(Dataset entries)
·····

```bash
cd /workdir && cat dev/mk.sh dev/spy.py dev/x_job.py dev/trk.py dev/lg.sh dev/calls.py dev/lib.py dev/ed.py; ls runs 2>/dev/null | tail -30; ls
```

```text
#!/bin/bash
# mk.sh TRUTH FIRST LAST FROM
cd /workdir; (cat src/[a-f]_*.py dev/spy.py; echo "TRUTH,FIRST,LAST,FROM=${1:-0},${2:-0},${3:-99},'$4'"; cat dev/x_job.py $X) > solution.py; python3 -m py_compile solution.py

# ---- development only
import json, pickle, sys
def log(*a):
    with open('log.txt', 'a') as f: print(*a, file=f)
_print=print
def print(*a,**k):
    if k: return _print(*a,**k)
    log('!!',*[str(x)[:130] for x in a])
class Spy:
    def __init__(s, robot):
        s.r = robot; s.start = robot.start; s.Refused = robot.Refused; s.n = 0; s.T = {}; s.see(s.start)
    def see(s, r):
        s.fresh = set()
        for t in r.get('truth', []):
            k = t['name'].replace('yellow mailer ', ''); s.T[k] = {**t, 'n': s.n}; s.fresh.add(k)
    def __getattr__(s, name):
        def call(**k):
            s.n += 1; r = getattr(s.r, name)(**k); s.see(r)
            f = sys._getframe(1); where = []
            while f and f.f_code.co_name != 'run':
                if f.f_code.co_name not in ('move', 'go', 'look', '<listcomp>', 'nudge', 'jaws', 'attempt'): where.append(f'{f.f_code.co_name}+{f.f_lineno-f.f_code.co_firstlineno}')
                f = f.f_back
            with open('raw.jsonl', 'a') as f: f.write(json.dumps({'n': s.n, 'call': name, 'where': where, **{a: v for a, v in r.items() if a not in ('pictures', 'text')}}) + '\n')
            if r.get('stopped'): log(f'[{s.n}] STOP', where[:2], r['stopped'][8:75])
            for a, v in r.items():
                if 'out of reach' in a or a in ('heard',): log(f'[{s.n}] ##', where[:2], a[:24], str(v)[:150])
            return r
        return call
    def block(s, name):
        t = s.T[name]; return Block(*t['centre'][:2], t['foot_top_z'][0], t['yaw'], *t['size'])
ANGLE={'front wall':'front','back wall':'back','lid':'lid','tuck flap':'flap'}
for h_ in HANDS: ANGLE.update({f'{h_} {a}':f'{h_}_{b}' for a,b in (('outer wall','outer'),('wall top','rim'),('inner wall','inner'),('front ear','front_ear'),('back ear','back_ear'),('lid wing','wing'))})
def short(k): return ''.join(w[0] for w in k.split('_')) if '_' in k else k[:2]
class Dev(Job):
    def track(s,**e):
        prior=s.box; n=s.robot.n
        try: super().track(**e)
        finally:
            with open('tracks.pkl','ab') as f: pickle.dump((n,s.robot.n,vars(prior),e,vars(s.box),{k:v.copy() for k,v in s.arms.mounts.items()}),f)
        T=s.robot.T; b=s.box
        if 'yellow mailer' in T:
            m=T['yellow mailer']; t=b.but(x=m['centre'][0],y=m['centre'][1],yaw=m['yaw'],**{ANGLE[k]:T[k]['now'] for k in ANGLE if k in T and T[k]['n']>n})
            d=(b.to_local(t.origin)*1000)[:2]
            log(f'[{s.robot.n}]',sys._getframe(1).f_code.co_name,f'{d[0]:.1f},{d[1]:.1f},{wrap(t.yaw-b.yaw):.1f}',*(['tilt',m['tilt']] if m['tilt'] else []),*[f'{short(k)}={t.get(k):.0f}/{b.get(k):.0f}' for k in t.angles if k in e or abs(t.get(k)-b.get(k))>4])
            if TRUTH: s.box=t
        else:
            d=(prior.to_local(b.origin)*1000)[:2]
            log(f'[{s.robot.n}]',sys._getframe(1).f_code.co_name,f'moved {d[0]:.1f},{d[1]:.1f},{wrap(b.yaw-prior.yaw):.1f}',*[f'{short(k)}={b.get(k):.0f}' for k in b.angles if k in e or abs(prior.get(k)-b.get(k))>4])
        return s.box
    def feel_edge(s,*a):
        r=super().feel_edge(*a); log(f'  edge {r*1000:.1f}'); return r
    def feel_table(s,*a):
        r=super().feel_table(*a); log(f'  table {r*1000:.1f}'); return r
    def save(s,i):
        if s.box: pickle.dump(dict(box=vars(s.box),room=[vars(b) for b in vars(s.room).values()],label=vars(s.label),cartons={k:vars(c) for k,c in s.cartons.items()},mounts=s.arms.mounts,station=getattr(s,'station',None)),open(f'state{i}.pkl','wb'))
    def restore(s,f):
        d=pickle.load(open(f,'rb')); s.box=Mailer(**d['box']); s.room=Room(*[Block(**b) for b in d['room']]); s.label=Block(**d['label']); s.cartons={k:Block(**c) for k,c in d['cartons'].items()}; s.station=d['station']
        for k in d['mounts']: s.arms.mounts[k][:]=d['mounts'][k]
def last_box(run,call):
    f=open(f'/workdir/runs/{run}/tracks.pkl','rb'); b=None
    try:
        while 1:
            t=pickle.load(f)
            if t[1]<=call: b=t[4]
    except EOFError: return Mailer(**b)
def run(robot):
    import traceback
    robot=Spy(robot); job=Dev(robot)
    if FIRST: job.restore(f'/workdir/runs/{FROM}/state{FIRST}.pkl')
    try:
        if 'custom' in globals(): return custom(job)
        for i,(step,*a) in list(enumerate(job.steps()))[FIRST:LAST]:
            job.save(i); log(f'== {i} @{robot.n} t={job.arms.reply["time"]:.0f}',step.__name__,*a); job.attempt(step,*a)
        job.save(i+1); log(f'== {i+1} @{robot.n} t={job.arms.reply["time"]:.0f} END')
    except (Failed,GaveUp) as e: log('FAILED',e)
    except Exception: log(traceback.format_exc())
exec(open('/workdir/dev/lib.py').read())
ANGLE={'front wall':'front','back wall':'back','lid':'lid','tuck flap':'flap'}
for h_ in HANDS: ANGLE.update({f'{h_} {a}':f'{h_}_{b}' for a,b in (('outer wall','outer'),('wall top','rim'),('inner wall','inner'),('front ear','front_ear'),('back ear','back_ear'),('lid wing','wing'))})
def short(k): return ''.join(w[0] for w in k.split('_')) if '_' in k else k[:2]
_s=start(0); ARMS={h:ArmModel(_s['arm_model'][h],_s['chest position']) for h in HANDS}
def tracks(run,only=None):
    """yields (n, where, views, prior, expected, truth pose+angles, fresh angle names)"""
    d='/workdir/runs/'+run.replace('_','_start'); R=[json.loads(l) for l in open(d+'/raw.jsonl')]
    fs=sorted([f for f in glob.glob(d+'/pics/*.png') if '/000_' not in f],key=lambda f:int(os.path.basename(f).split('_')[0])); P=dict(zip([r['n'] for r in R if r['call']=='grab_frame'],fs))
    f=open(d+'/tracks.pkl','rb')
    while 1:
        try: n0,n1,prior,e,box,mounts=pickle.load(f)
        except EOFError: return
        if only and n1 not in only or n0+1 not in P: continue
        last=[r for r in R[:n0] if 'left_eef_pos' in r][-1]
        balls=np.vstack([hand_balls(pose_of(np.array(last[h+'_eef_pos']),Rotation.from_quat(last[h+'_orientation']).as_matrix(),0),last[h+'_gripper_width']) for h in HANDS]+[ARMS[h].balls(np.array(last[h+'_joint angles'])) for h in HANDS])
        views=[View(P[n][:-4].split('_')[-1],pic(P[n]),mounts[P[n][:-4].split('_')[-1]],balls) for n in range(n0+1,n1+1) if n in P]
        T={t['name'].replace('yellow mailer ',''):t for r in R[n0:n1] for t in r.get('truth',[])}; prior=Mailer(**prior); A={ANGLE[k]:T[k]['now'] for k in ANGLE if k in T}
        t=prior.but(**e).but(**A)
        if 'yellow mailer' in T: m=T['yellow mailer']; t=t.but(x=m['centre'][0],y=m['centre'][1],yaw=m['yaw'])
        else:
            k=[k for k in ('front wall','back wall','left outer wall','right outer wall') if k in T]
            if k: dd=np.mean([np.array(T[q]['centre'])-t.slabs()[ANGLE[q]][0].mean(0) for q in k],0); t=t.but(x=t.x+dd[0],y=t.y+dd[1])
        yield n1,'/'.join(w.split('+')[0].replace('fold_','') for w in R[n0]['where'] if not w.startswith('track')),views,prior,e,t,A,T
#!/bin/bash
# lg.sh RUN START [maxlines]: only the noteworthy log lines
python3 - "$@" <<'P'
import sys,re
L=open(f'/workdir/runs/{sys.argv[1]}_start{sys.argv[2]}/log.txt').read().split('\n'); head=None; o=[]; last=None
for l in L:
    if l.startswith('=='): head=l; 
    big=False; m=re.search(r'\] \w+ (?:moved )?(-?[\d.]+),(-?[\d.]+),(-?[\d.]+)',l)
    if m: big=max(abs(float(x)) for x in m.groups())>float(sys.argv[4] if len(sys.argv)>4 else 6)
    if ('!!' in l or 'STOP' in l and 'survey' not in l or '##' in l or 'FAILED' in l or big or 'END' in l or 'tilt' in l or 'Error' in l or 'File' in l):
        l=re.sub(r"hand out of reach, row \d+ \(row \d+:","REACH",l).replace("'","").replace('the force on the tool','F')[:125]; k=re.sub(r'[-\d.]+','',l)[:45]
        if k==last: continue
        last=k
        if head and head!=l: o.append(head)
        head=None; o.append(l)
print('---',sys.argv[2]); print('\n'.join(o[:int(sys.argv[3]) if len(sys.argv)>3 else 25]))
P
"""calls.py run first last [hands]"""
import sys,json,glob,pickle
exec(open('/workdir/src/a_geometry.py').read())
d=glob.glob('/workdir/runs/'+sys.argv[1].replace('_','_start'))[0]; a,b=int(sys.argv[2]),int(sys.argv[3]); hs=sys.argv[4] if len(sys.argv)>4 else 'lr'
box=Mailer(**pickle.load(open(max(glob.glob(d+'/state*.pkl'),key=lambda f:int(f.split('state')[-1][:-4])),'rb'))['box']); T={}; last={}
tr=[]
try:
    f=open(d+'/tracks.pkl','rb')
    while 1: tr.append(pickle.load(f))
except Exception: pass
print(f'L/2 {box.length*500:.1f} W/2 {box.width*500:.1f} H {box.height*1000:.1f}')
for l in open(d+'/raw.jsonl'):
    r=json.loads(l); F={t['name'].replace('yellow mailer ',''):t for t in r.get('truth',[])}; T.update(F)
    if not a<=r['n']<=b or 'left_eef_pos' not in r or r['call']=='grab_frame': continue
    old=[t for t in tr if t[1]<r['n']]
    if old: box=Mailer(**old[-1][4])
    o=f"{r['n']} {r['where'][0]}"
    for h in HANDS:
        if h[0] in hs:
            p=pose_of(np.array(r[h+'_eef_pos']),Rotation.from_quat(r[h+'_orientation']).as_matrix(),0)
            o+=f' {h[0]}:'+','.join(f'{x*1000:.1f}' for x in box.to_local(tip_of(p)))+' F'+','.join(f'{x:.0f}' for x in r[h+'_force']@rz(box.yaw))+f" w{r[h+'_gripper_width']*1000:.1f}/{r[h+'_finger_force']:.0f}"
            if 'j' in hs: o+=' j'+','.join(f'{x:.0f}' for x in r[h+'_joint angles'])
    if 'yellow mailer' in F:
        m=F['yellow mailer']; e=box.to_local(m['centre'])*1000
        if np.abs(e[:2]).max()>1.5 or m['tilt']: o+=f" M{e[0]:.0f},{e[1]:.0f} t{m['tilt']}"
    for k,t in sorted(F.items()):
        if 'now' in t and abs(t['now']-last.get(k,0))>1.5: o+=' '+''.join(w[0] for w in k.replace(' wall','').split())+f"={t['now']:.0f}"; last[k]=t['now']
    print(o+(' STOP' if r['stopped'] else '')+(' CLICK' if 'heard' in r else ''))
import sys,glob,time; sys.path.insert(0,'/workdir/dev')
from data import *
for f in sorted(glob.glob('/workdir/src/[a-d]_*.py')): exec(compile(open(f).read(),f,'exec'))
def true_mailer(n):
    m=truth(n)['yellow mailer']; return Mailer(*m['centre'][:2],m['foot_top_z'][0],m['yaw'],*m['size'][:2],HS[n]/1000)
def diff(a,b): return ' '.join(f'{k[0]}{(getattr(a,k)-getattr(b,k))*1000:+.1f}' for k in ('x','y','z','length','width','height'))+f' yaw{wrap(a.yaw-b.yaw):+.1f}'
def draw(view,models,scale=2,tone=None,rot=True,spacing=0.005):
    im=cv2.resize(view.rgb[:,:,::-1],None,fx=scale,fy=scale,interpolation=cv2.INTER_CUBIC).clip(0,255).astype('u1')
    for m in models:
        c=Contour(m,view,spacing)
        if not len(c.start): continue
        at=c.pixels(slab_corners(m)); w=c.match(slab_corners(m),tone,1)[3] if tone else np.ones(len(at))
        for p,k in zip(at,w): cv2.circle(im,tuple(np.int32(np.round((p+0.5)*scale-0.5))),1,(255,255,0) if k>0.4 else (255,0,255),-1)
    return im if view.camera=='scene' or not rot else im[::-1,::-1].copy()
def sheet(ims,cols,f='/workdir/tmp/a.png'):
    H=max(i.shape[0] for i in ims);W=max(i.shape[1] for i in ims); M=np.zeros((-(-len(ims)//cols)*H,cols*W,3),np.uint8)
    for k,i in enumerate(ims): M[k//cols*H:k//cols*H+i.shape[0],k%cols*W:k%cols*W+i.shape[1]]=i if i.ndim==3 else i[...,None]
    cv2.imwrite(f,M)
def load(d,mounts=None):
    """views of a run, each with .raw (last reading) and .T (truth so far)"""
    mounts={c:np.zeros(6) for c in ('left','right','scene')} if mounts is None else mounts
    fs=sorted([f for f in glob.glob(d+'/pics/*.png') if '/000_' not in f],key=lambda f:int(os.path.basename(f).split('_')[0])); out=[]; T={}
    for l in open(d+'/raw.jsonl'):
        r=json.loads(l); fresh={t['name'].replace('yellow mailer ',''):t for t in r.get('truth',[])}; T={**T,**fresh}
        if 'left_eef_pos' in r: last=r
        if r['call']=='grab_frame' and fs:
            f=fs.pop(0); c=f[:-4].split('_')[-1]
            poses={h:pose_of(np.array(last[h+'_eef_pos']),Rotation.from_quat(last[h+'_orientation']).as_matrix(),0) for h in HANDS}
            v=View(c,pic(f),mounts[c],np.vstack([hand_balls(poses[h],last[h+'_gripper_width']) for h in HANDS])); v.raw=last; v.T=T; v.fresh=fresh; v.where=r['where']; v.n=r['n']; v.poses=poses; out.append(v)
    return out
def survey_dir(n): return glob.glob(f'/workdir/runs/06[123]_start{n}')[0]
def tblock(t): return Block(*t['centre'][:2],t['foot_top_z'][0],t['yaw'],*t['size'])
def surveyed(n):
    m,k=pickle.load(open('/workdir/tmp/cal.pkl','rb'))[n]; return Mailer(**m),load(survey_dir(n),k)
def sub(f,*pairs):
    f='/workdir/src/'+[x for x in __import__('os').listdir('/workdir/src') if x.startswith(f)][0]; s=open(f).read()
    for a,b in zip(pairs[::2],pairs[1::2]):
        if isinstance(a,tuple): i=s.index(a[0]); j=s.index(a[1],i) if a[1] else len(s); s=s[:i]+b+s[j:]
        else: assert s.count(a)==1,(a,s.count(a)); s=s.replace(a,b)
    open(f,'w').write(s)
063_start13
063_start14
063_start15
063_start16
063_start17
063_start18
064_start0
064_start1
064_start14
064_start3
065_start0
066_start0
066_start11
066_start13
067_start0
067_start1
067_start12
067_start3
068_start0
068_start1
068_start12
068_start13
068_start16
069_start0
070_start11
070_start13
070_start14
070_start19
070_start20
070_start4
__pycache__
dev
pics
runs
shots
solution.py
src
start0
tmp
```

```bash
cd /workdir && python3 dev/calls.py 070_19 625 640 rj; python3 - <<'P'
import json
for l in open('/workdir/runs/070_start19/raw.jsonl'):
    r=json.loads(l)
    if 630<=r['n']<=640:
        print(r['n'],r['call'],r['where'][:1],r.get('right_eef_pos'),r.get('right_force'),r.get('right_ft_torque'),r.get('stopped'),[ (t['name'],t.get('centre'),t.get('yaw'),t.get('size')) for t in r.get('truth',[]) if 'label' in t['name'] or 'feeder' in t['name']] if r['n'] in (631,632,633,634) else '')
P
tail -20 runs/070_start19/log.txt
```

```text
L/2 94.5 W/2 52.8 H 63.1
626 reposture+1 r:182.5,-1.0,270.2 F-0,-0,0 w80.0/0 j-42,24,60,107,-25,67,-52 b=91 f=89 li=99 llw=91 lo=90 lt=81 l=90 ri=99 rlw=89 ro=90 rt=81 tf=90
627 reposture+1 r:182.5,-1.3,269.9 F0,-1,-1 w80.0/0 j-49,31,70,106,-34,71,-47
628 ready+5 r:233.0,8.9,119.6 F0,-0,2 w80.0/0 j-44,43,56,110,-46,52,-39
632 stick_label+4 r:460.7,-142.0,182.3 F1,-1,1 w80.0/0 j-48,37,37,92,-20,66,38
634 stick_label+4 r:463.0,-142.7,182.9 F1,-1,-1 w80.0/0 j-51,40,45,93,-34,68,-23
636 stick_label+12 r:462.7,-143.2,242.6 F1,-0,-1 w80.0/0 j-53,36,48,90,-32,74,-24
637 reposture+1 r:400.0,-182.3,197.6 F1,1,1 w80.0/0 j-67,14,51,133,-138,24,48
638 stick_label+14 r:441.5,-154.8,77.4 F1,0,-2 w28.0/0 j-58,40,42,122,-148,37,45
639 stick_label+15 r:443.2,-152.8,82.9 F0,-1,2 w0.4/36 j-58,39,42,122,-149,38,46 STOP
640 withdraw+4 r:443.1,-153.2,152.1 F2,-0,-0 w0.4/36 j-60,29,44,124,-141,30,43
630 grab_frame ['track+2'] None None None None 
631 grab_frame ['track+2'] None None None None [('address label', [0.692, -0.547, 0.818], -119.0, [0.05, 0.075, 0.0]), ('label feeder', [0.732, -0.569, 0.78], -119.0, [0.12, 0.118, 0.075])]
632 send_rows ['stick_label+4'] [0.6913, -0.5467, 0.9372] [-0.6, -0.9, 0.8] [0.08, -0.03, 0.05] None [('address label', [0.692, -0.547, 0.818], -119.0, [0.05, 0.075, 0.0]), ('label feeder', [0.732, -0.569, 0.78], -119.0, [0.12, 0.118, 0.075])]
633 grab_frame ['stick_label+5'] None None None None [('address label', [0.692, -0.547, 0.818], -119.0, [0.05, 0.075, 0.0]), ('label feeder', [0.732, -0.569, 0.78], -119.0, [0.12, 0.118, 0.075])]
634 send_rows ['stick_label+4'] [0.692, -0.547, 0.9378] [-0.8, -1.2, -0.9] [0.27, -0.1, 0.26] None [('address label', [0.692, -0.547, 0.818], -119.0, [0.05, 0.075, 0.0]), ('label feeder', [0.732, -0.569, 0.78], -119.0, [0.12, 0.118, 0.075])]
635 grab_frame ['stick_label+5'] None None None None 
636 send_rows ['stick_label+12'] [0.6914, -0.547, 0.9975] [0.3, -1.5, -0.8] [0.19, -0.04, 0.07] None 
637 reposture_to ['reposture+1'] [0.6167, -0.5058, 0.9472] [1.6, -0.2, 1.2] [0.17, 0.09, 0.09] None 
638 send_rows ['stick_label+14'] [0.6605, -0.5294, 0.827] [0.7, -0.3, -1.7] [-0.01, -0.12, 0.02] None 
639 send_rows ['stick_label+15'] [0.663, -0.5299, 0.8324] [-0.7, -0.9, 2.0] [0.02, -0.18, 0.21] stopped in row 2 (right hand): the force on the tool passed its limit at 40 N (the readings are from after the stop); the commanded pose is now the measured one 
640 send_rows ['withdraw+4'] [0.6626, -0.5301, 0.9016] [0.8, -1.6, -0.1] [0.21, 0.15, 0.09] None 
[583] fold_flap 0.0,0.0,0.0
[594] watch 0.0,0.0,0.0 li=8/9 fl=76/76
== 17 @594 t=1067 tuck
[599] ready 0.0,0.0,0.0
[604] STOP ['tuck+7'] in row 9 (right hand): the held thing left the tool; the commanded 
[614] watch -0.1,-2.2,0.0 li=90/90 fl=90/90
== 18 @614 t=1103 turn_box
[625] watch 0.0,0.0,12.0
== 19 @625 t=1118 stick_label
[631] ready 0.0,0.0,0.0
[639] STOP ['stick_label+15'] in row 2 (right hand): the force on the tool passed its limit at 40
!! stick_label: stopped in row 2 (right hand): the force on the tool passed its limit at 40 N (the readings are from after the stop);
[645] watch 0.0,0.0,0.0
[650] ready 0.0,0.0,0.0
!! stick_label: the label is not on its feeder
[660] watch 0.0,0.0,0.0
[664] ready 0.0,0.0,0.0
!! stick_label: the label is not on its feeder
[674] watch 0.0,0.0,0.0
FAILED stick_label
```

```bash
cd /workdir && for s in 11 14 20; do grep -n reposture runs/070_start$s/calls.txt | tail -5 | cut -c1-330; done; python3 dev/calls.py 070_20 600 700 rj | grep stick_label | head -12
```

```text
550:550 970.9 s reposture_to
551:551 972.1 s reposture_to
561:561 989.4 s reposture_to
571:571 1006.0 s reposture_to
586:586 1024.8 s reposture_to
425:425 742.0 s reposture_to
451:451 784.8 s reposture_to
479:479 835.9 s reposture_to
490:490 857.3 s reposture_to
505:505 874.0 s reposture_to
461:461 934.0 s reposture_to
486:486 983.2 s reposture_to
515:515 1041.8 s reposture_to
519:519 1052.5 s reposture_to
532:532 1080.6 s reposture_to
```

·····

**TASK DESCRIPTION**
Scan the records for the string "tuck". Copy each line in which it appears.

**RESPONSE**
ANGLE={'front wall':'front','back wall':'back','lid':'lid','tuck flap':'flap'}
ANGLE={'front wall':'front','back wall':'back','lid':'lid','tuck flap':'flap'}
== 17 @594 t=1067 tuck
[604] STOP ['tuck+7'] in row 9 (right hand): the held thing left the tool; the commanded 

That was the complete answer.